Monsieur le secrétaire d’État, en premier lieu, cette mesure de relèvement de l’âge d’annulation de la décote risque de rendre encore plus difficile la situation des femmes. En effet, jusqu’à présent, elles ne peuvent, majoritairement, partir dès 60 ans faute d’avoir pu cumuler suffisamment d’annuités.
Or ce texte ne règle rien. Pire, il proroge ce phénomène : de nouveau, ce seront elles qui, majoritairement, devront attendre leurs 67 ans pour bénéficier d’une retraite à taux plein. Si elles choisissent de partir plus tôt, ce sera avec une retraite amputée de la décote.
En outre, étant donné que ce texte ne règle pas le problème des personnes exclues du marché du travail, notamment des seniors, cette mesure n’est pas sans impact sur l’assurance chômage. En effet, chaque année, entre 20 000 et 30 000 personnes resteront plus longtemps au chômage. Cela coûtera près de 265 millions d’euros par an à la seule UNEDIC.

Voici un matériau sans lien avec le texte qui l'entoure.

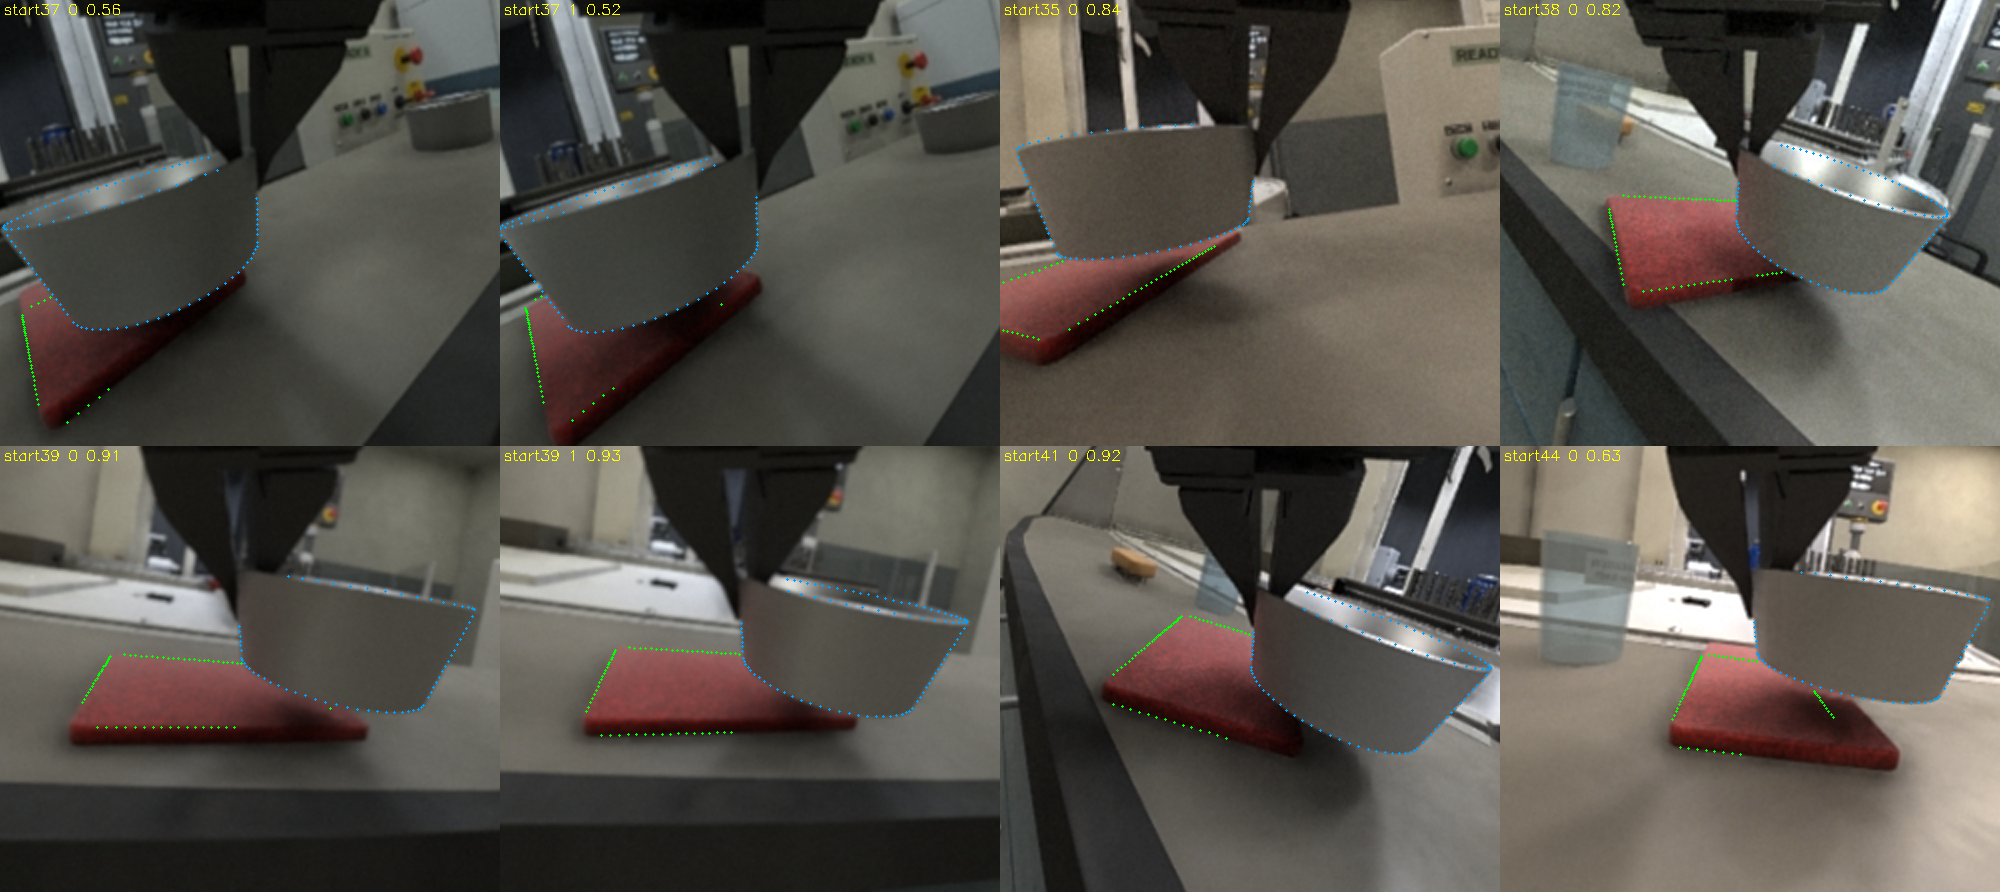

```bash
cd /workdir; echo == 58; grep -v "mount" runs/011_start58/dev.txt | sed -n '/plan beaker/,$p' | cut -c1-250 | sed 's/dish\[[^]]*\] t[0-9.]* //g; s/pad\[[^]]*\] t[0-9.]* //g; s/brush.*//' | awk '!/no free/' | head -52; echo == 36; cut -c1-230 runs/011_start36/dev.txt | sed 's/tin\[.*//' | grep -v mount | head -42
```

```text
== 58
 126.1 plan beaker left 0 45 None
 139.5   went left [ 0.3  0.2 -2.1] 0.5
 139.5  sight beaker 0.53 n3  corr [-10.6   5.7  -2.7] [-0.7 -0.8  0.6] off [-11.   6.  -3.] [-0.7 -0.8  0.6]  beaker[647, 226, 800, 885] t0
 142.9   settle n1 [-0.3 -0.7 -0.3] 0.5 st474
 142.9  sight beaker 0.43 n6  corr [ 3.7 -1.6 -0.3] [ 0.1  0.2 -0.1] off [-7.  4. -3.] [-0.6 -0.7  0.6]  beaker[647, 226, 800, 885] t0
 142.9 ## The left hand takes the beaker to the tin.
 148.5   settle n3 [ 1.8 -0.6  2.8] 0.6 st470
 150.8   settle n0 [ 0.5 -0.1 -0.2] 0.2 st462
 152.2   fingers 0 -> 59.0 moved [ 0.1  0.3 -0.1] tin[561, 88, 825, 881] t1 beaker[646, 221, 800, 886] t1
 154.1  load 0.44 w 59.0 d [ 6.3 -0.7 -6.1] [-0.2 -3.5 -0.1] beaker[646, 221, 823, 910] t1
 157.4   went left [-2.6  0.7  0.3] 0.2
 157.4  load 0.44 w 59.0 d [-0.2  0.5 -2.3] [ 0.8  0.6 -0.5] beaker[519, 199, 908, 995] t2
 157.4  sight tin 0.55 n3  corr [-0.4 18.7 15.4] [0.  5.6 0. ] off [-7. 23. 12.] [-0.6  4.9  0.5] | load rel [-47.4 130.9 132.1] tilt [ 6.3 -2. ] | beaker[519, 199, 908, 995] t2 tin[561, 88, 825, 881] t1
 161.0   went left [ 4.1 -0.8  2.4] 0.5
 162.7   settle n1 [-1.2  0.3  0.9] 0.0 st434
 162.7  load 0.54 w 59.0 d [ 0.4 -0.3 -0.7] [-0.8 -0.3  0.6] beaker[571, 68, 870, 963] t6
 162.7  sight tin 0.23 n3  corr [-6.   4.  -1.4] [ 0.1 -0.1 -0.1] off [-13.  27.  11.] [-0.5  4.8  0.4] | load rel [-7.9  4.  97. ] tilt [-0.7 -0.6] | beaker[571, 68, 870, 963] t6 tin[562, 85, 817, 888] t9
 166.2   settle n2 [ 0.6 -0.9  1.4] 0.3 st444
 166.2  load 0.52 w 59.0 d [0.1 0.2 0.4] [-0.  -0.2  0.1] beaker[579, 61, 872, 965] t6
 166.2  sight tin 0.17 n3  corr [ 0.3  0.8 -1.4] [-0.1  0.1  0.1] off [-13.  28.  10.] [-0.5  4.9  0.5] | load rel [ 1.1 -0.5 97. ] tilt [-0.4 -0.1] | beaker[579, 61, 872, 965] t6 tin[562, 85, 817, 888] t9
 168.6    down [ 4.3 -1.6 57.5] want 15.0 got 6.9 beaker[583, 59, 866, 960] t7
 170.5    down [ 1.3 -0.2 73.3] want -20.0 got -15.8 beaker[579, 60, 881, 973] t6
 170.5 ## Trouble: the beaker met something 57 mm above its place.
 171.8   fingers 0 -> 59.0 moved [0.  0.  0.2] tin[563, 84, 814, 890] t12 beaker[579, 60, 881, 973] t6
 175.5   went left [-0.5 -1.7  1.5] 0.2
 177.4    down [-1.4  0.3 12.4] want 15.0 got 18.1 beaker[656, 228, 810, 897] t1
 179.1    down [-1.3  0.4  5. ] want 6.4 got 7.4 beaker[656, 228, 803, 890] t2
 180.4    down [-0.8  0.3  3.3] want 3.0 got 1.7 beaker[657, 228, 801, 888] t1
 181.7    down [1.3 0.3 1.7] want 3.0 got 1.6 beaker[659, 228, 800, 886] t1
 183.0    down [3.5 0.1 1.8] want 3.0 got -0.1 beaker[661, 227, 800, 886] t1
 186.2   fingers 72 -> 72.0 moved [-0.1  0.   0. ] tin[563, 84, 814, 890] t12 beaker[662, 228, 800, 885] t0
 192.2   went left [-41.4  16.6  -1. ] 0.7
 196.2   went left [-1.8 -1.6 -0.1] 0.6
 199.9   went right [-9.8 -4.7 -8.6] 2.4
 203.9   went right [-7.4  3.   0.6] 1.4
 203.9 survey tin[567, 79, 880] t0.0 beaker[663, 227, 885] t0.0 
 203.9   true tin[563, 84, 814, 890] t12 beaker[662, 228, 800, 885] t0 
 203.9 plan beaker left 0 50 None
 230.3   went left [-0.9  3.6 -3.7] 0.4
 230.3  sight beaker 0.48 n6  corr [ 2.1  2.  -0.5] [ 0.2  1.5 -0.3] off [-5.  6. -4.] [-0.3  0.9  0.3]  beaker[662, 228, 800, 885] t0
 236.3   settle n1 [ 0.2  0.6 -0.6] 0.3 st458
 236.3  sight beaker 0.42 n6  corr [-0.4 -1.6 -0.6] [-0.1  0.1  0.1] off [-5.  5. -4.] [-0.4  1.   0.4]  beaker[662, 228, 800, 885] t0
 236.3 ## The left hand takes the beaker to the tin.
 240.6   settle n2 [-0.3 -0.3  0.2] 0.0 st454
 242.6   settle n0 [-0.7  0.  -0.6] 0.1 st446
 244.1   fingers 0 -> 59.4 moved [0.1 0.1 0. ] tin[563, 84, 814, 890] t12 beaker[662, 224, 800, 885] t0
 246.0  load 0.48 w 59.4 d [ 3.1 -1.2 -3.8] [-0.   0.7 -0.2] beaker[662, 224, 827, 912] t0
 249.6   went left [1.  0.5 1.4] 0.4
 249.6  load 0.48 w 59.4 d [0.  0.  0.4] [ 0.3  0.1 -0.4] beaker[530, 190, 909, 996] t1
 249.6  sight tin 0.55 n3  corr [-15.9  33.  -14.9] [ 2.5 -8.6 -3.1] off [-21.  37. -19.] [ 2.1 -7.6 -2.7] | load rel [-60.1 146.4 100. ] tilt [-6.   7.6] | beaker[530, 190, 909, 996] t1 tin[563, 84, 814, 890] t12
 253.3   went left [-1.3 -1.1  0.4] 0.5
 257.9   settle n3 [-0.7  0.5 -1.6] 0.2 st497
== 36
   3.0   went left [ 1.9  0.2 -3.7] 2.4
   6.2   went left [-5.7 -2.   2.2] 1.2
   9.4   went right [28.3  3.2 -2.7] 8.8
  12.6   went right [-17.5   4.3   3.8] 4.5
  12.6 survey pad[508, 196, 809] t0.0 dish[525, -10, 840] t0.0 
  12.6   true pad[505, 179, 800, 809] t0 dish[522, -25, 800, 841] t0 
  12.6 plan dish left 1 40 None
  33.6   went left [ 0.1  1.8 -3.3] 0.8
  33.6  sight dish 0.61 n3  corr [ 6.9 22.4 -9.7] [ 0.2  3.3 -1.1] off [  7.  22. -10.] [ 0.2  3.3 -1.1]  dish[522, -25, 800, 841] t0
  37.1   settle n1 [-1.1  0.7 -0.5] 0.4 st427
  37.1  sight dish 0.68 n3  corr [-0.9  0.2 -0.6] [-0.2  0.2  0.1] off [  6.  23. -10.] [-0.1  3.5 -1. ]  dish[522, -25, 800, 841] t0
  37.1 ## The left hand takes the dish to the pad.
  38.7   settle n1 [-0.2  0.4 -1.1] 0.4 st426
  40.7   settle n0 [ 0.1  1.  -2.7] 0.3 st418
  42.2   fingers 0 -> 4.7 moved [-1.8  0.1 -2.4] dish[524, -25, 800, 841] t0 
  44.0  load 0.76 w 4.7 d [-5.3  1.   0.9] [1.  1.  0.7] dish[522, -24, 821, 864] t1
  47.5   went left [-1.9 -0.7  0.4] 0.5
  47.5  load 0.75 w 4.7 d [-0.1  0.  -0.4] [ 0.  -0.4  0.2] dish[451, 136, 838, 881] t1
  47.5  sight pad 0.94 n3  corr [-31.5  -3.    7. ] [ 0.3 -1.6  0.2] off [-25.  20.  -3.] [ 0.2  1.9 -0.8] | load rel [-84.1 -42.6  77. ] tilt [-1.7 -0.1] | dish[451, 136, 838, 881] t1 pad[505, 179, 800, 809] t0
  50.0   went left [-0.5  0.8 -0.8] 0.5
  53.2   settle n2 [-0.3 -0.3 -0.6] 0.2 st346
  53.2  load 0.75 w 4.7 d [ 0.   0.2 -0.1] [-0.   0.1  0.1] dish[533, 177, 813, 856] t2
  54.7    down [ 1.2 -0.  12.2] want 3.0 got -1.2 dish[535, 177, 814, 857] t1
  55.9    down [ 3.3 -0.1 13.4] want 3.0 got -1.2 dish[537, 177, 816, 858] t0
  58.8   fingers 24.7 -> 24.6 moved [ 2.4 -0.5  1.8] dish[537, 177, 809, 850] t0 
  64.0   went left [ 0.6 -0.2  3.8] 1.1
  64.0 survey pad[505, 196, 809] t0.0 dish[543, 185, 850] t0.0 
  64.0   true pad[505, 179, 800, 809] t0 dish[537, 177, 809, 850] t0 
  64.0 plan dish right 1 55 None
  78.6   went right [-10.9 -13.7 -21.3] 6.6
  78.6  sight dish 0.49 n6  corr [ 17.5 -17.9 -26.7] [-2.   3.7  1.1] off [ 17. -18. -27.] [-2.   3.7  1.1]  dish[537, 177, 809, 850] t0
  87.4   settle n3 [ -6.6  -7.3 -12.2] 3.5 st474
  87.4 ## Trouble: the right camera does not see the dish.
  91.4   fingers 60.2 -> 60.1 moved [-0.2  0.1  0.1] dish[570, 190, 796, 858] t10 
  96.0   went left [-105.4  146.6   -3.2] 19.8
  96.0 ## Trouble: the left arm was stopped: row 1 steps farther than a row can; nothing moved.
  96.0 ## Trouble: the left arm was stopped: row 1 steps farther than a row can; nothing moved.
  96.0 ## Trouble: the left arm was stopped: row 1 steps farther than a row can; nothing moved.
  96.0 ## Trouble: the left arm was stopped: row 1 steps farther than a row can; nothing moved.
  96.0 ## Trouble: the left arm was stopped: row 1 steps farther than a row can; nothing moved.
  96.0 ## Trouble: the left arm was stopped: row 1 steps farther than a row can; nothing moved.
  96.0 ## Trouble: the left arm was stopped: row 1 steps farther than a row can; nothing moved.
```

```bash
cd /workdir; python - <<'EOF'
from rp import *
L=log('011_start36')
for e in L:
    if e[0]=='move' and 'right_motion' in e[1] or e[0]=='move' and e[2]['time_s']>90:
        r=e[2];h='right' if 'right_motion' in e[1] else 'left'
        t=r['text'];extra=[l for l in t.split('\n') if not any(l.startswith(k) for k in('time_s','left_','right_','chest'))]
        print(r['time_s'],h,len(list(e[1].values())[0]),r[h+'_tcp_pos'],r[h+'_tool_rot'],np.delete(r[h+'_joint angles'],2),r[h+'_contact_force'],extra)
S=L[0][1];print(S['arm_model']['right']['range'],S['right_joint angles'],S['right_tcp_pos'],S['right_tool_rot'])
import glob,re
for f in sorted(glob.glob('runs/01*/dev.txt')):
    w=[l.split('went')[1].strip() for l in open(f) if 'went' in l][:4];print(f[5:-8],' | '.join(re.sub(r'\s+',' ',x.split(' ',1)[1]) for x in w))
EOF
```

Or, à cette somme, il faut ajouter le surplus dû au relèvement du nombre d’années de cotisation pour bénéficier d’une retraite à taux plein, ainsi que celui résultant de la part élevée que représentent les 55-60 ans parmi les personnes en situation de chômage.
Enfin, en relevant l’âge d’annulation de la décote à 67 ans, vous condamnez de nombreux salariés à ne pas profiter pleinement de leur retraite. Je me contenterai de citer, à l’appui de mon argumentation, deux chiffres qui viennent d’un organisme dont l’impartialité ne peut être contestée, l’INSEE.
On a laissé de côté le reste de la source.